Pourquoi ne pas investir dans les centres médico-psychologiques (CMP), Centre médico-psycho-pédagogiques (CMPP), les Maisons des adolescents et dans les services publics au lieu de renvoyer systématiquement vers le secteur libéral ? Car la question de l’interprétation de cette grille de « signaux faibles » est complexe. S’agit-il d’une situation inquiétante nécessitant un contact urgent avec une structure de soins ou de manifestations à replacer dans le cadre de la singularité d’un développement psychologique perturbé par une situation particulière ?
Santé mentale, mal-être, troubles psychiques… de quoi parle-t-on ?
Si la période de l’adolescence est effectivement une période sensible, où le psychisme est profondément remanié, il ne faut pas en déduire pour autant qu’un ensemble de symptômes portant sur le sommeil, l’alimentation, la baisse des résultats scolaires, l’opposition à autrui serait nécessairement pathologique.
C’est là, que l’observation et le suivi par des professionnels formés et qualifiés prend tout son sens. Encore faudrait-il qu’ils·elles en aient le temps et que les équipes pluriprofessionnelles (PsyEN, AS, Inf., CPE) soient complètes !
Certes, la vigilance est de mise, car plusieurs indicateurs montrent que parmi les motifs de passage aux urgences chez les 11-17 ans, les idées suicidaires et des troubles de l’humeur restent plus élevées en 2023 qu’en 2021 et 2022. Mais l’enquête montre également le lien avec la période de rentrée scolaire et la diminution dans les semaines qui suivent.

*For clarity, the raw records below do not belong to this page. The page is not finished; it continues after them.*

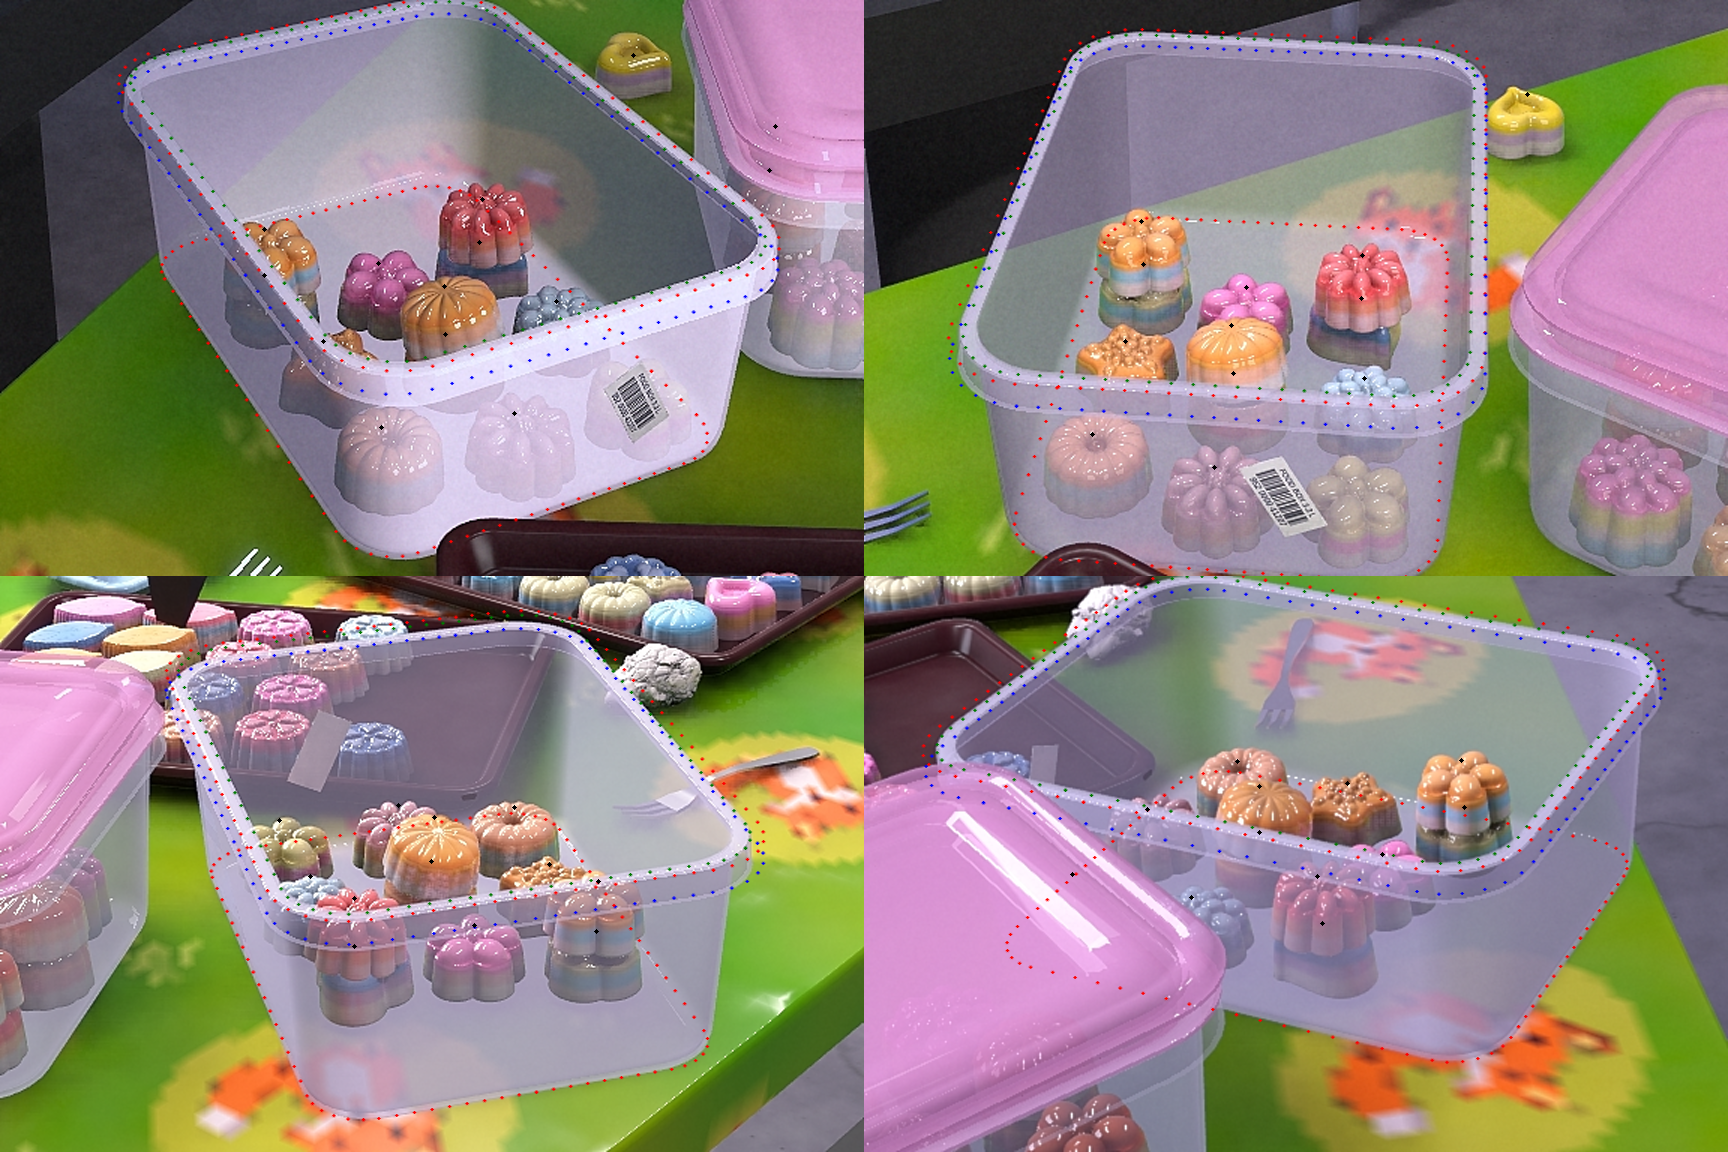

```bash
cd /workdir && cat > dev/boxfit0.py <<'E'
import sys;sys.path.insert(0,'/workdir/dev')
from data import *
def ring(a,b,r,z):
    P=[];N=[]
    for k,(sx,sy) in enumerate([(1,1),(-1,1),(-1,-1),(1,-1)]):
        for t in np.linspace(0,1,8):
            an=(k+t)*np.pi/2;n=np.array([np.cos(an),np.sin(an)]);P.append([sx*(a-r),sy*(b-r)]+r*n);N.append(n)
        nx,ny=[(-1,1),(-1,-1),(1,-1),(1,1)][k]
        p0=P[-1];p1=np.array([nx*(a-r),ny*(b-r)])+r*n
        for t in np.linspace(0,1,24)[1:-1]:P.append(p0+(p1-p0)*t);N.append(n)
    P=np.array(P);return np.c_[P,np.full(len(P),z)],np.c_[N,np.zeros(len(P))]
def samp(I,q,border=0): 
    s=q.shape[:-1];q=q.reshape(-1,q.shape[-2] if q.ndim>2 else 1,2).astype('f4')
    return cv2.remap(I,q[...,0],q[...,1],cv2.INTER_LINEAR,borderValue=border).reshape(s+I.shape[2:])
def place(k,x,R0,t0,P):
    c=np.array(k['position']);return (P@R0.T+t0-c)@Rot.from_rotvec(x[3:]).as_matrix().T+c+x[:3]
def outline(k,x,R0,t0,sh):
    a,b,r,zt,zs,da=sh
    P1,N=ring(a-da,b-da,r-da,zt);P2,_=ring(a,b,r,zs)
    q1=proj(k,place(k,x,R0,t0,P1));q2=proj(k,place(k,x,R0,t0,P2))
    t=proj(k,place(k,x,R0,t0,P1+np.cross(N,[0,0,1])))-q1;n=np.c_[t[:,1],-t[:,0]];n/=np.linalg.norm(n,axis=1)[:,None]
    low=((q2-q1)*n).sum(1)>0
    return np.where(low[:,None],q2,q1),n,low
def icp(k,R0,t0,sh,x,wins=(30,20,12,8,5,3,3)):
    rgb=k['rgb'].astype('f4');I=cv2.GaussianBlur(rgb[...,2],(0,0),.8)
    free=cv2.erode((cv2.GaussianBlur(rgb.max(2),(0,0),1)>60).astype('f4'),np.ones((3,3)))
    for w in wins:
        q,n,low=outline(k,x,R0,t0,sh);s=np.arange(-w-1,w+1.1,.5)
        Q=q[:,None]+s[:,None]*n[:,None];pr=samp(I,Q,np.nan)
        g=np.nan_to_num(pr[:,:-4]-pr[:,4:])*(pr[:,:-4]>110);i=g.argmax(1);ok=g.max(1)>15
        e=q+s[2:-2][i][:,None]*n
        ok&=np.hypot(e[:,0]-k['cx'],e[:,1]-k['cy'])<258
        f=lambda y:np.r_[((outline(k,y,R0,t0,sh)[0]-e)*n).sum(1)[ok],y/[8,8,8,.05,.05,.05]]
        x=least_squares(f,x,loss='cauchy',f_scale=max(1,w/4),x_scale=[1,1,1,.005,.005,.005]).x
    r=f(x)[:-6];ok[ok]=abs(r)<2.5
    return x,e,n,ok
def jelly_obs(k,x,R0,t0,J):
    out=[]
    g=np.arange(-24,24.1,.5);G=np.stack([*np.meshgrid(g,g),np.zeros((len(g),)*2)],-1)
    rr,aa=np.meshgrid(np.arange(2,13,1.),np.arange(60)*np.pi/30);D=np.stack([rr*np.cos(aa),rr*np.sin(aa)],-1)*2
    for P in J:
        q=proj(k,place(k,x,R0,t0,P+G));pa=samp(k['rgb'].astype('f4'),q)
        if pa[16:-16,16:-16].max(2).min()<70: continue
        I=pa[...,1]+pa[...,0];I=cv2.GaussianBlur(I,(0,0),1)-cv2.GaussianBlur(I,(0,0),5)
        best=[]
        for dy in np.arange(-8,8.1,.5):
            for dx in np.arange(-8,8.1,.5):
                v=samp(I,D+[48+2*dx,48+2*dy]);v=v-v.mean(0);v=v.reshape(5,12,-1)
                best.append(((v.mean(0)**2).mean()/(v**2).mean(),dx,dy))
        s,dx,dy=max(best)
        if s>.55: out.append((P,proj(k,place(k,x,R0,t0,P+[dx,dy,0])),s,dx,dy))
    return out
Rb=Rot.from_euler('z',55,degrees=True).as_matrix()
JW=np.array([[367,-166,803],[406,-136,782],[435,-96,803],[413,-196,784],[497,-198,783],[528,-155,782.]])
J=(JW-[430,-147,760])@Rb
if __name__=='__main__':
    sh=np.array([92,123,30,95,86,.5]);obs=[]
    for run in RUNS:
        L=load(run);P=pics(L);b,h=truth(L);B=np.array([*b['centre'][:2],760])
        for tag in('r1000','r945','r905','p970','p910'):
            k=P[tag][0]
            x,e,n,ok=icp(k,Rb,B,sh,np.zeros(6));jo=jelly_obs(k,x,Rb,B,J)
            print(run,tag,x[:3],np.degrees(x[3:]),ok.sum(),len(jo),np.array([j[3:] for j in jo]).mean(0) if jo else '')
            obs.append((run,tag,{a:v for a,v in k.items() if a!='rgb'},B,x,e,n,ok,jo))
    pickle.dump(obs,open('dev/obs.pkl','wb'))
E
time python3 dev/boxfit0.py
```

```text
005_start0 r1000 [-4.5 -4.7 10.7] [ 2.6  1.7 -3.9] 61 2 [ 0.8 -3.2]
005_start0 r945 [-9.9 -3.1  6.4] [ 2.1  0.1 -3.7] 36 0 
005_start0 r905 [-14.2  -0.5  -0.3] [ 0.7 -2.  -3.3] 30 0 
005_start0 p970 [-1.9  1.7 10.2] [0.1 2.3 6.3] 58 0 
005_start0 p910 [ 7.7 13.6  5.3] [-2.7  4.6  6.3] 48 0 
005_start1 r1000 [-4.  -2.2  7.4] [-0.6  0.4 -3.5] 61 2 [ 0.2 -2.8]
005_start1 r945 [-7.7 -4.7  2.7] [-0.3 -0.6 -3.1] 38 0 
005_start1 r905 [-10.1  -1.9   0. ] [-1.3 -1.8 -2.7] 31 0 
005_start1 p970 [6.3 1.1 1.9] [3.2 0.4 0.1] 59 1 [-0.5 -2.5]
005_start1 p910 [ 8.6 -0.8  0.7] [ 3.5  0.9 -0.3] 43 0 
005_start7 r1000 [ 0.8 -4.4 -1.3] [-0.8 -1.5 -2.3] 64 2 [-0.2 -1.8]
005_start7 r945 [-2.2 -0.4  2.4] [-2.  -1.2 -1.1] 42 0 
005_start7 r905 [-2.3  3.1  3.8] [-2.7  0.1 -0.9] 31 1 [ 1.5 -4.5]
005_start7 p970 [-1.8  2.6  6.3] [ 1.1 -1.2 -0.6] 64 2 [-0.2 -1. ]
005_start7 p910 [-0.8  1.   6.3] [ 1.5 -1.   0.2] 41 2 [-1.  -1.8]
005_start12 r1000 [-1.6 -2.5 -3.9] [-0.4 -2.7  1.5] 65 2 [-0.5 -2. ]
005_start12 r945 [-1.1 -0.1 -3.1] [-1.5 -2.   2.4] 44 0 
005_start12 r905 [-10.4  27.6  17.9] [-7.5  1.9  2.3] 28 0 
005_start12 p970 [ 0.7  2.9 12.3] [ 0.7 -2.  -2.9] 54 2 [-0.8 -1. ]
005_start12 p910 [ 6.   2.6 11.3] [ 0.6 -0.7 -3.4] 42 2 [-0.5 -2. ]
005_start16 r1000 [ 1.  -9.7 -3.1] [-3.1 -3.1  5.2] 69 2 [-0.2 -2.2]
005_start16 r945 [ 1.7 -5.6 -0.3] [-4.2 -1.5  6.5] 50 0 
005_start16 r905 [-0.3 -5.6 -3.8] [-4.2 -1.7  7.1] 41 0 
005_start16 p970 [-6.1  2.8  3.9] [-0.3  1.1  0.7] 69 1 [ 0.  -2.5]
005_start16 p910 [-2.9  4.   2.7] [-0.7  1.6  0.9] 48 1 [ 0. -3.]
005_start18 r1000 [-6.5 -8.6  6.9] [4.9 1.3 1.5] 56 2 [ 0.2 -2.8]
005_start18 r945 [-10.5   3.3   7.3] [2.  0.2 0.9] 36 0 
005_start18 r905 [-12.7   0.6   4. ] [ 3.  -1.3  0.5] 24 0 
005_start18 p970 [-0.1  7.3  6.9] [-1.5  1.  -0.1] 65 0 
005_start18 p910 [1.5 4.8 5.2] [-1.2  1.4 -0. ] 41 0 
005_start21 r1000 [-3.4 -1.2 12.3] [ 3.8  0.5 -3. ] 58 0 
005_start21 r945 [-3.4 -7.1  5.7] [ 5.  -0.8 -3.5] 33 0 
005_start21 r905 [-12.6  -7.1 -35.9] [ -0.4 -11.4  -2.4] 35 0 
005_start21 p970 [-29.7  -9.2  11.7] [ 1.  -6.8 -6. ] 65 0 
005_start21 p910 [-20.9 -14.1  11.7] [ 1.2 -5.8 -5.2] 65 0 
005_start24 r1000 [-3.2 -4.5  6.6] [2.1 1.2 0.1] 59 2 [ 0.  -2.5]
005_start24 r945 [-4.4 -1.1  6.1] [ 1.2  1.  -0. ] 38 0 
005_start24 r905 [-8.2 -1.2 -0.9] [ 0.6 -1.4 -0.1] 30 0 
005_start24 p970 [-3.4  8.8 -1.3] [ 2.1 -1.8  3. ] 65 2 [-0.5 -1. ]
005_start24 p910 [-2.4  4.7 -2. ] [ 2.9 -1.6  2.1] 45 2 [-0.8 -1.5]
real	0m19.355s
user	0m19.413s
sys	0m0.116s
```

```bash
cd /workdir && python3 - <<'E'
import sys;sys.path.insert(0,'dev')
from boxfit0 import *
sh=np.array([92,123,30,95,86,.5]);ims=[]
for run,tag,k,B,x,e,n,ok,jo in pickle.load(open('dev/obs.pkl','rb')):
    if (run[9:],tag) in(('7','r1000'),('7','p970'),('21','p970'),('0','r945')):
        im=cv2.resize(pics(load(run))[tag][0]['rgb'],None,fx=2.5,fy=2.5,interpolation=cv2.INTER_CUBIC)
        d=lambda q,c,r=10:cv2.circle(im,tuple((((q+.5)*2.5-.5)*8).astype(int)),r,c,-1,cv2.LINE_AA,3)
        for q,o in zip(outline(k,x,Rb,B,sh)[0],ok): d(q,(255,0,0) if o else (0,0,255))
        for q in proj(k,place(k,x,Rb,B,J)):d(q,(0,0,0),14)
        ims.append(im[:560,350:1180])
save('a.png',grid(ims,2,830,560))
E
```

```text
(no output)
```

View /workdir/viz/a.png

L’emploi indifférencié des termes de santé mentale, mal-être et souffrance psychique pourrait ouvrir la porte à une assimilation rapide de difficultés psychologique ou de manifestations comportementales transitoires à des troubles mentaux relevant de la psychopathologie. Elle conduirait à se focaliser sur le repérage des adolescents jugés fragiles, pour une orientation vers des soins psychiques dont la rapidité n’est d’ailleurs pas garantie. De plus, ce serait faire abstraction des effets produits sur l’adolescent·e et sa famille, d’un adressage sans demande.
Une importation de la logique des risques psychosociaux dans l’École ?

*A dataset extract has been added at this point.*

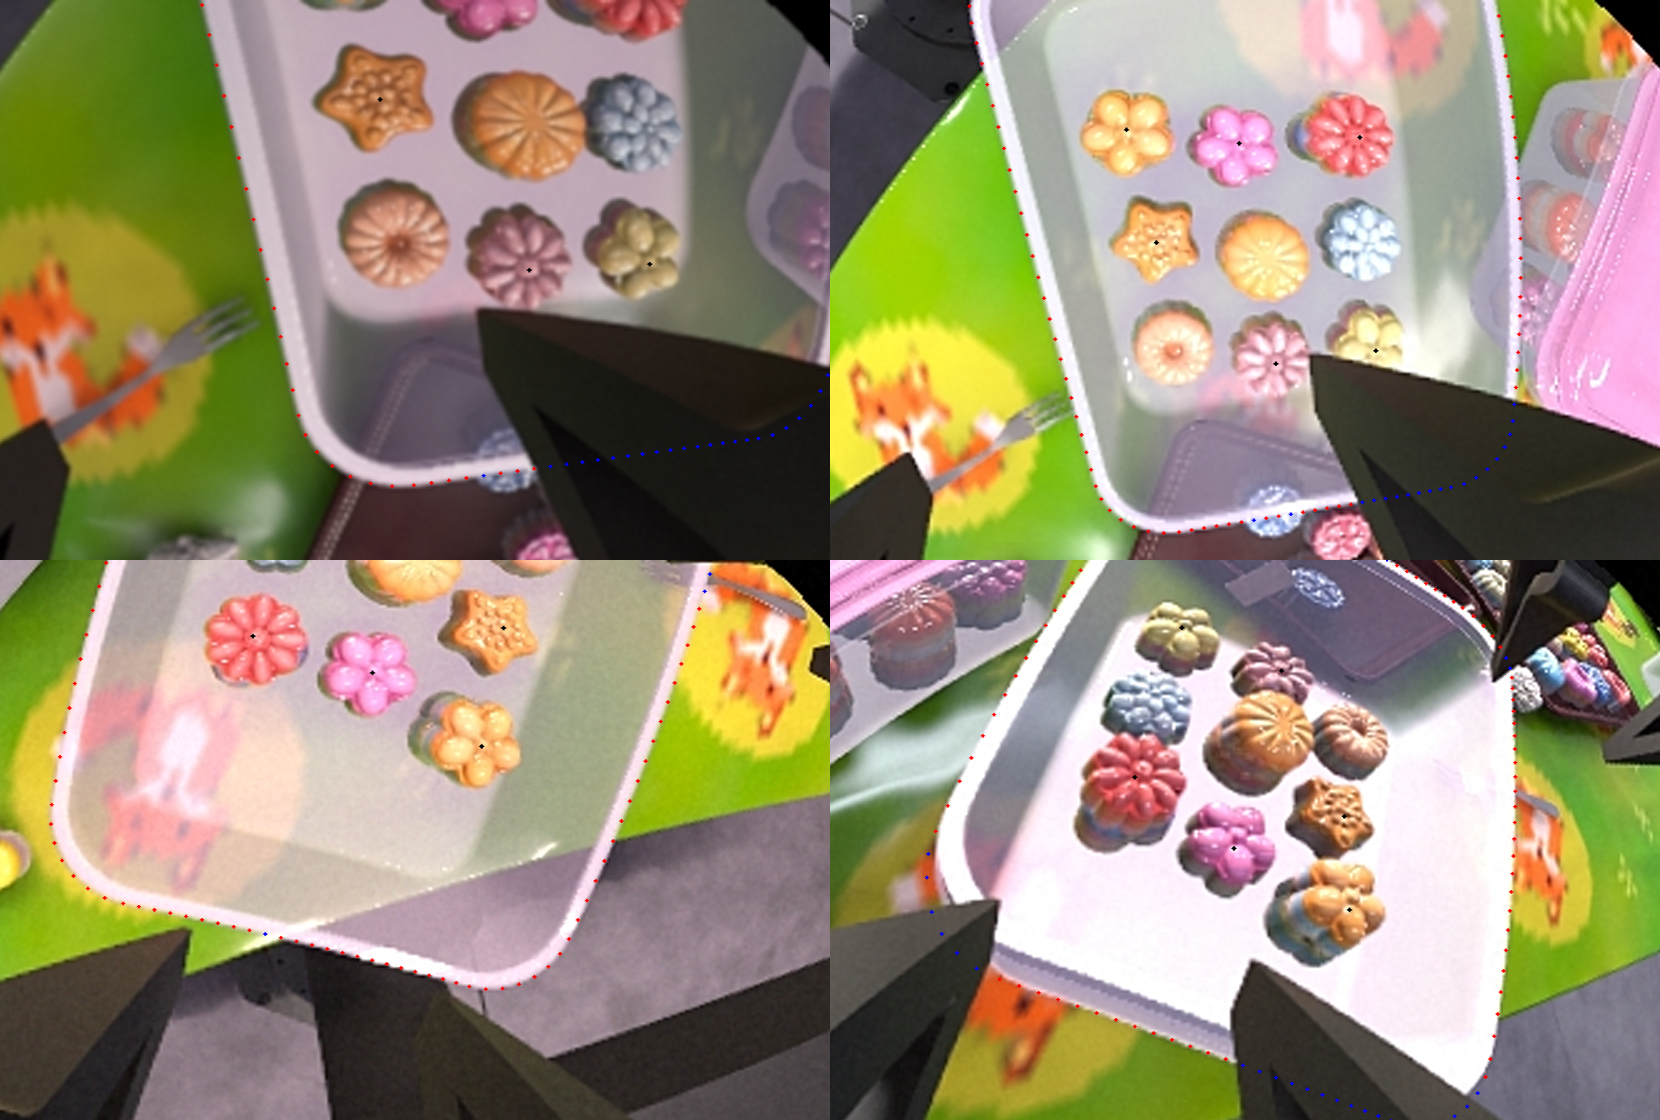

Depuis 2017, les différentes réformes ont accentué la conception compétitive et « méritante » du droit à la scolarité. Elles ont impacté profondément les repères de métier des enseignants, les modalités de regroupement des élèves, de leur évaluation et de leurs chances de poursuivre des études. Dans ce contexte, les manifestations de mal-être des élèves se sont accrues. La COVID ne saurait en porter la seule responsabilité et le poids des crises économiques, sociales et environnementales sur la projection dans l’avenir est à prendre en compte.
Mais pour le MENJ, c’est la gestion psychologique des effets préoccupants de la transformation radicale des valeurs et des objectifs de la politique éducative qui devient une priorité.
N’est-on pas en train d’importer dans l’École la conception de la gestion des risques psychosociaux en milieu de travail ? Celle-ci consiste à mettre en regard une liste de détection des professionnels qui « perdent pied » et une « liste de signalants susceptibles d’alerter et d’activer un réseau de prise en charge ? »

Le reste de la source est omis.